So, I queried her, even though I was fairly confident that I already knew the answer. She blurted out: "I'm not driving through that goddamn ghetto full of niggers in Chattanooga; I'm scared to death of breaking down in that damn ghetto." While I thought I might have a reasonably good suspicion about the subject matter, even I was taken aback by the bluntness of her answer.
So, I said: "Wow, Lydia; that is quite a bold statement. I never expected you to be so blunt. I'll let you in on a bit of a secret: I'm a pro-White activist--some people call me a White Nationalist, and even more people call me a White Supremacist--and I'm a member of two organizations that are fighting for the survival, redemption, and advancement of the White race."
Her eyes opened wide, a big grin appeared, and she said: "Well please tell me more, Nick." So I did--I told her "just enough" about the National Alliance to whet her appetite. One thing led to another; our "short conversation" eventually lasted over 50 minutes.
This short real-world conversation I just covered is just one of countless I've had the honor and pleasure of being involved. Since my life's mission is pro-White activism I never get involved in a conversation without having at least a small bit of an "ulterior motive" in the back of my mind, which is to discuss the perilous state of the White race and how we racially-conscious Whites have a responsibility to our race, our ancestors, our progeny, our families, ourselves, and the National Alliance to do everything possible to save our White race and to restore it to its rightful place as the greatest race ever in the long recorded history of mankind.
In these spontaneous, open-ended conversations, I've found the best success in discussing race and pro-White activism is to allow the person with whom I'm conversing to actually lead the conversation. That accomplishes several things: 1.) it allows the other person to release pent-up frustration; 2.) it shows the other person you respect him/her, and you also respect his/her point(s) of view(s) and opinion(s); 3.) it builds a comfort level and camaraderie with the other person; and 4.) very often, the person will actually begin to confide in you--after all, race, "racism," and pro-White activism is a difficult subject for some to discuss.

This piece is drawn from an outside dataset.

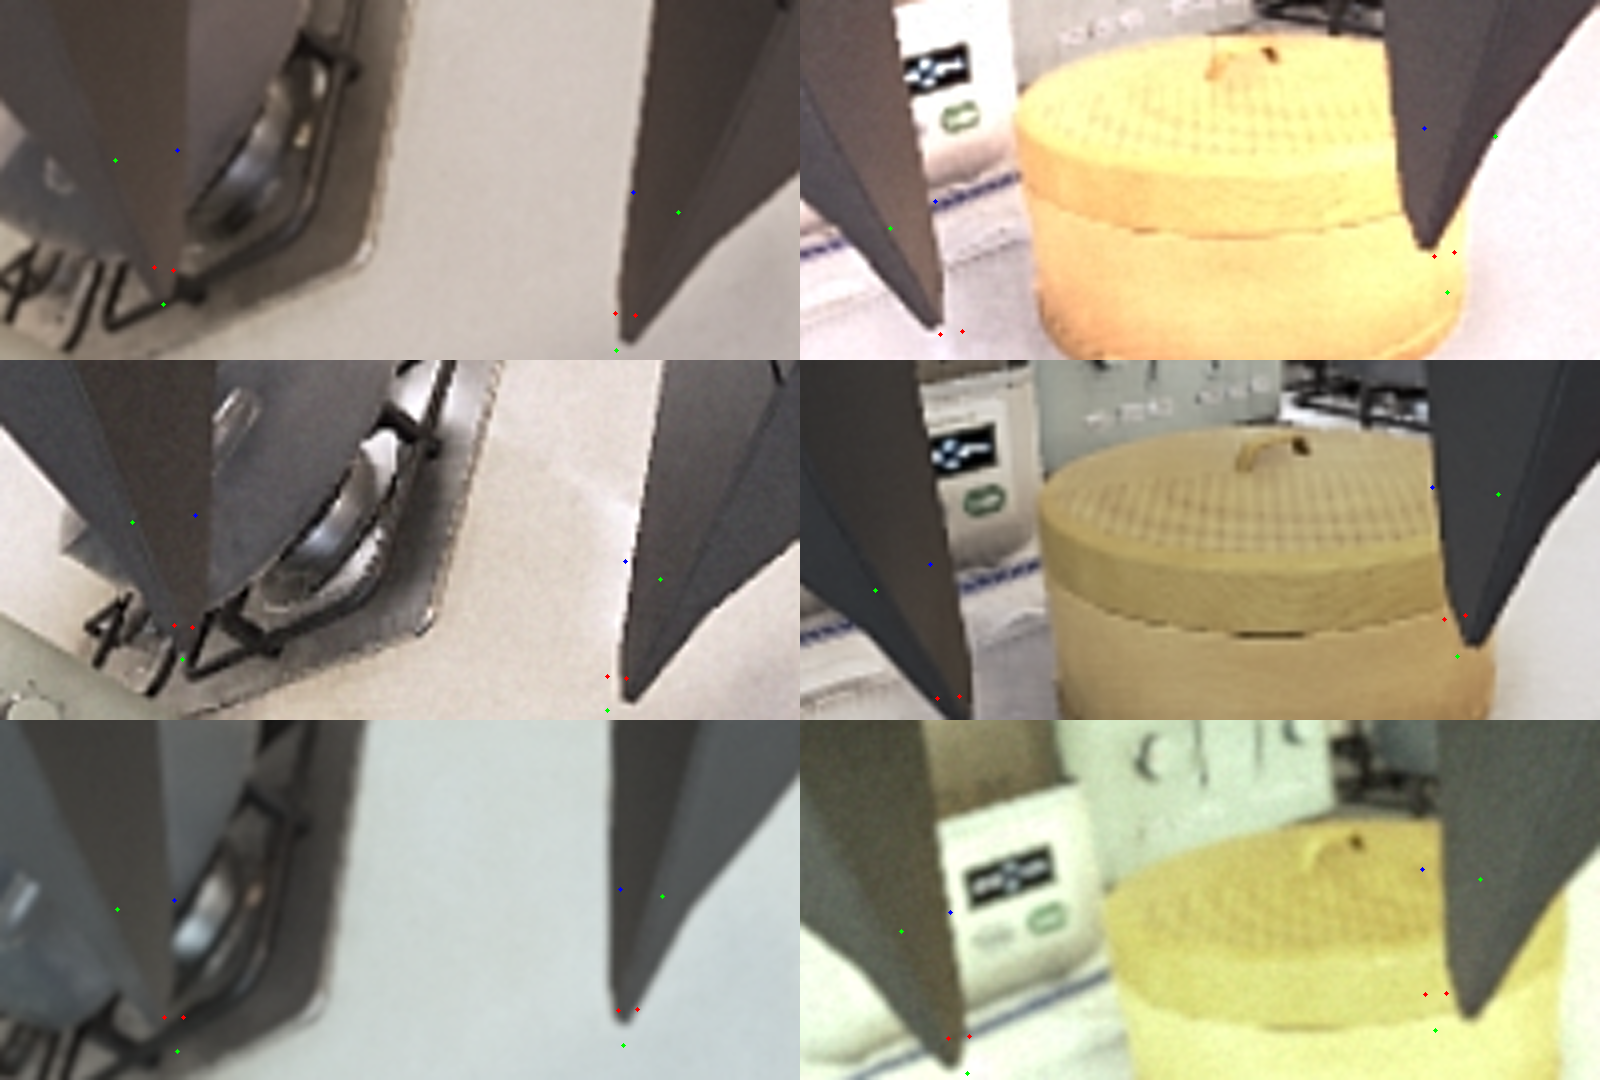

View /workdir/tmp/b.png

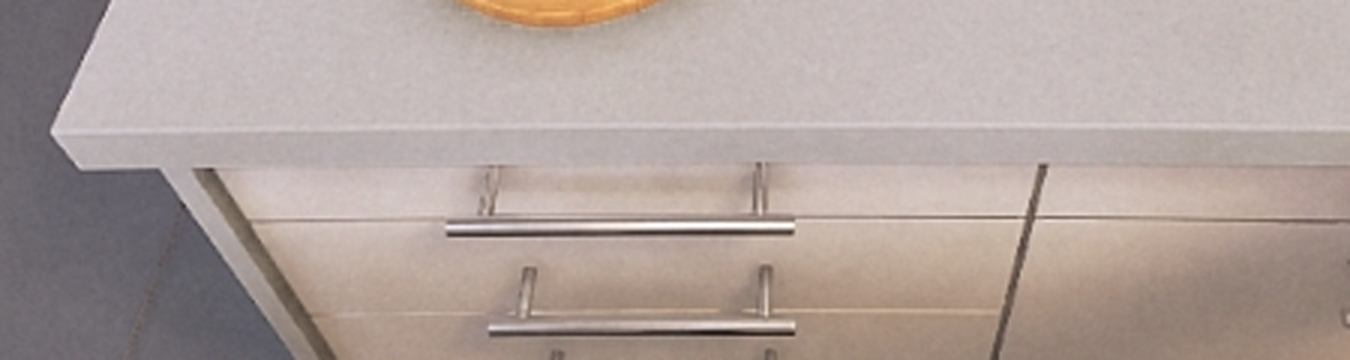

While obviously not every conversation reaps dividends, most will actually get the other person thinking about what we've discussed, and especially the fact that if racially-conscious Whites don't take a pro-active stance for our race and increase our numbers, our perilous situation will only compound itself. We cannot allow that to happen; we have a mission to accomplish, regardless of the challenges and dangers.
Any White person who can see the threat to the future of the White race today and who refuses, whether from cowardice or selfishness, to stand up for his/her people does not deserve to be counted among them.